Steps to Understanding China's AI Infrastructure Strategy
- Capacity Scale: China has built 24 gigawatts of delivered datacenter capacity across 1,000+ facilities, with an additional 50 gigawatts in development or announced, making it the second-largest datacenter market globally after the United States.
- Tenant Concentration: ByteDance, the private company behind TikTok and Doubao, occupies roughly one-fifth of all delivered datacenter capacity in China and rents nearly all of it, making it the single most important customer for wholesale colocation providers.
- Geographic Expansion: The "Eastern Data, Western Compute" policy is driving capacity inland, away from coastal regions, with construction speeds and unit costs that the West cannot match, while overseas leasing by Chinese hyperscalers is set to double from 2026 to 2029.

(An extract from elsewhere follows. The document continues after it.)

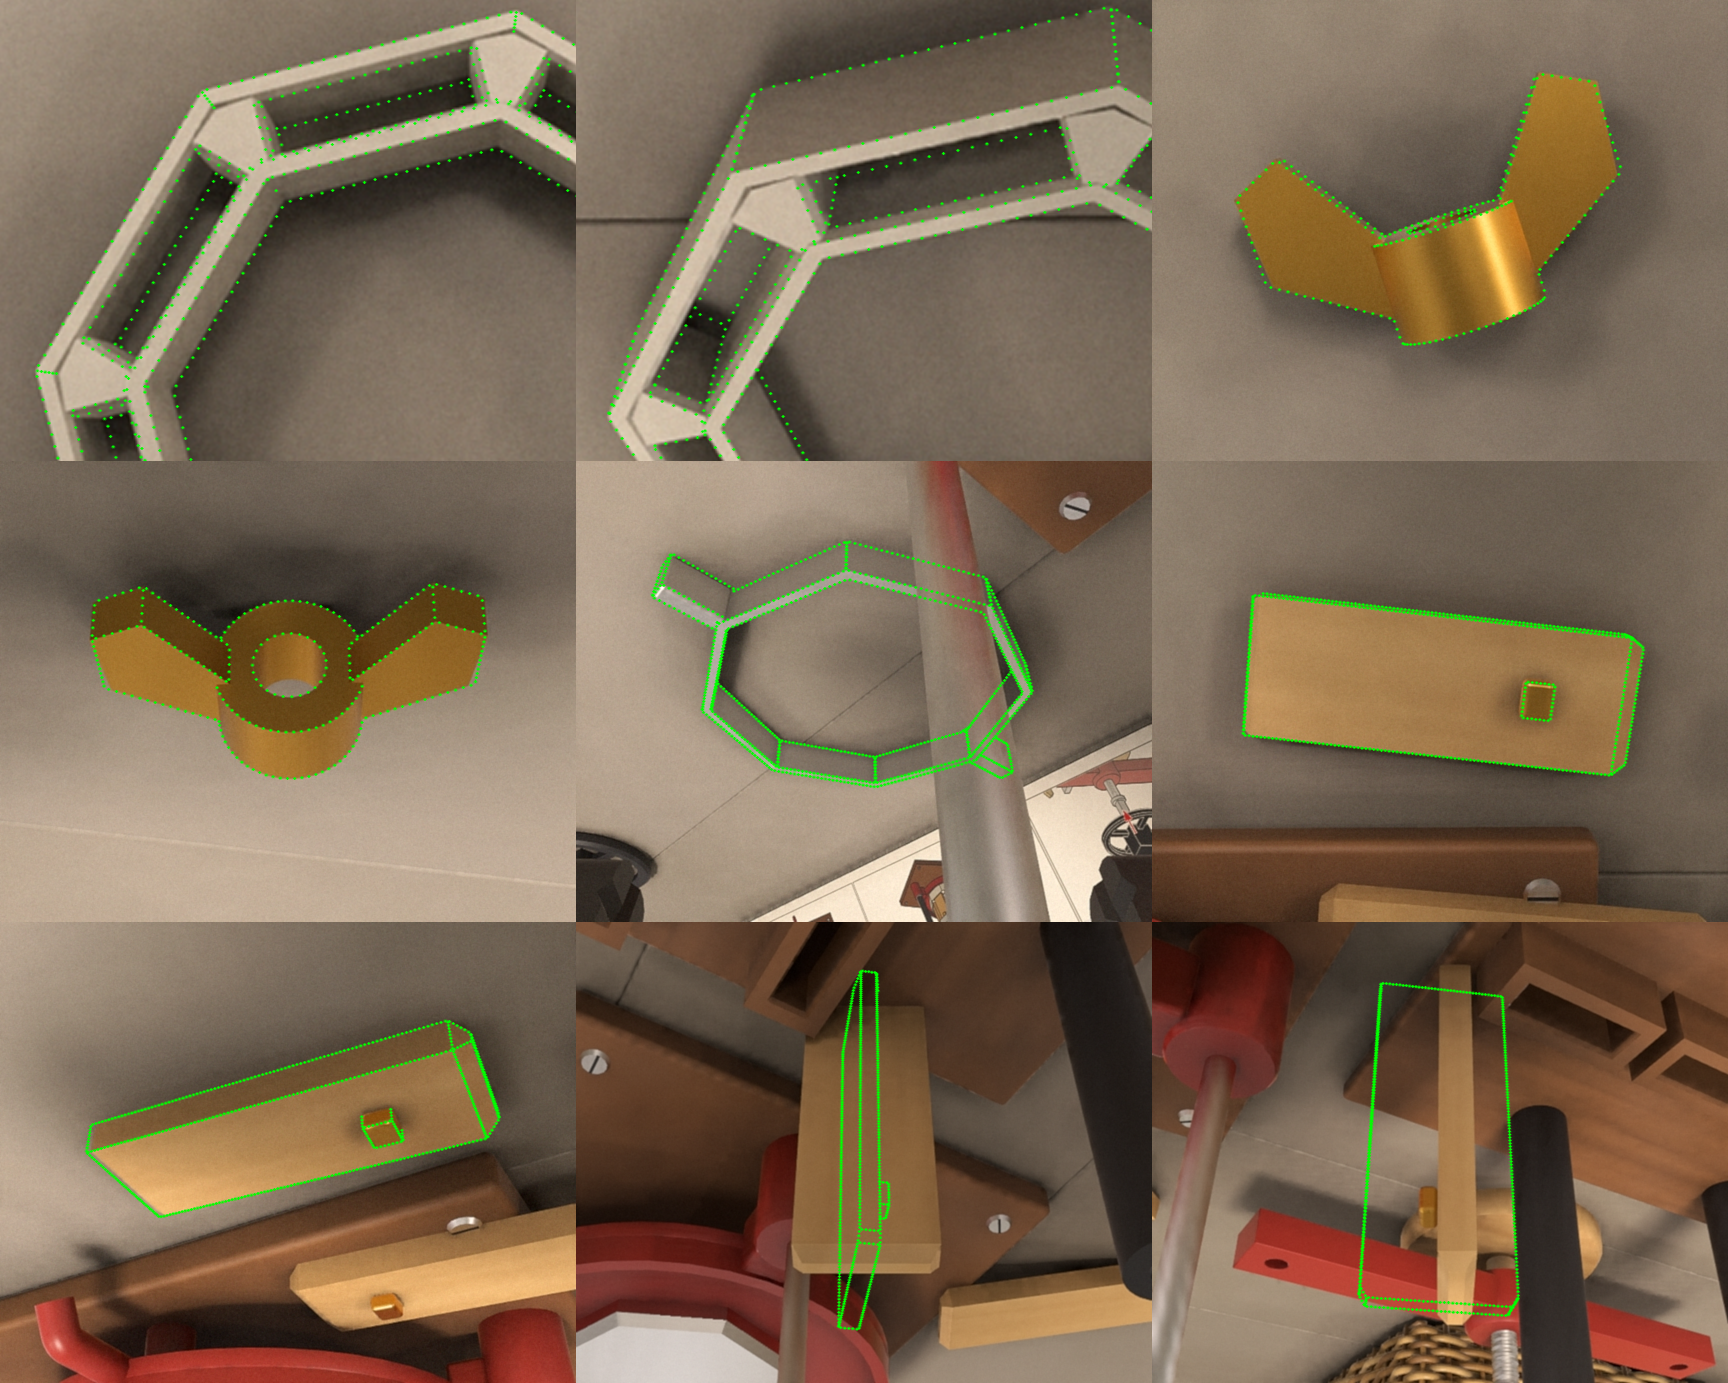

The concentration of capacity among a small number of tenants reveals another critical dynamic. ByteDance alone occupies roughly one-fifth of delivered datacenter capacity in China, and it rents nearly all of it rather than building its own facilities. This makes ByteDance the single most important customer for every wholesale colocation provider in the country. Meanwhile, the two largest publicly listed Chinese datacenter landlords, GDS and VNET, signed 1.3 gigawatts of wholesale orders in the first half of 2026, but captured barely one-third of the orders from ByteDance and Alibaba combined during 2024 through mid-2026.
The implication is stark: the visible players in China's datacenter market are only the tip of the iceberg. Unlisted operators and state-owned carriers are capturing the majority of AI infrastructure investment, making the true scale of China's buildout difficult to measure from outside the country.
What Does This Mean for the Global AI Race?
China's infrastructure advantage extends beyond its borders. Chinese hyperscalers are leasing capacity from Western cloud providers at massive scale, renting hundreds of thousands of graphics processing units (GPUs), the specialized chips used to train and run AI models, from providers like Oracle. This strategy allows Chinese companies to access Western computing resources while simultaneously building domestic capacity, creating a dual-track approach to the global AI infrastructure race.
The market does face headwinds. Vacancy rates remain high in legacy retail datacenter segments, and datacenter developers compete heavily on price, which can pressure margins. Chip supply is also constrained due to export restrictions, limiting the availability of the most advanced processors needed for cutting-edge AI work. Yet neither constraint has stopped AI datacenters from being built and filled at a remarkable speed, driven by the urgent need to support China's rapidly advancing AI models and the massive user bases they serve.
The broader implication is that the global AI infrastructure race is no longer primarily about the United States versus the rest of the world. It is increasingly about how China's massive, state-supported buildout is reshaping the competitive landscape for AI compute, storage, and inference capabilities. As memory and storage technologies evolve to handle the demands of large-scale AI inference, the infrastructure that supports those technologies will determine which countries and companies can build and deploy the most capable AI systems.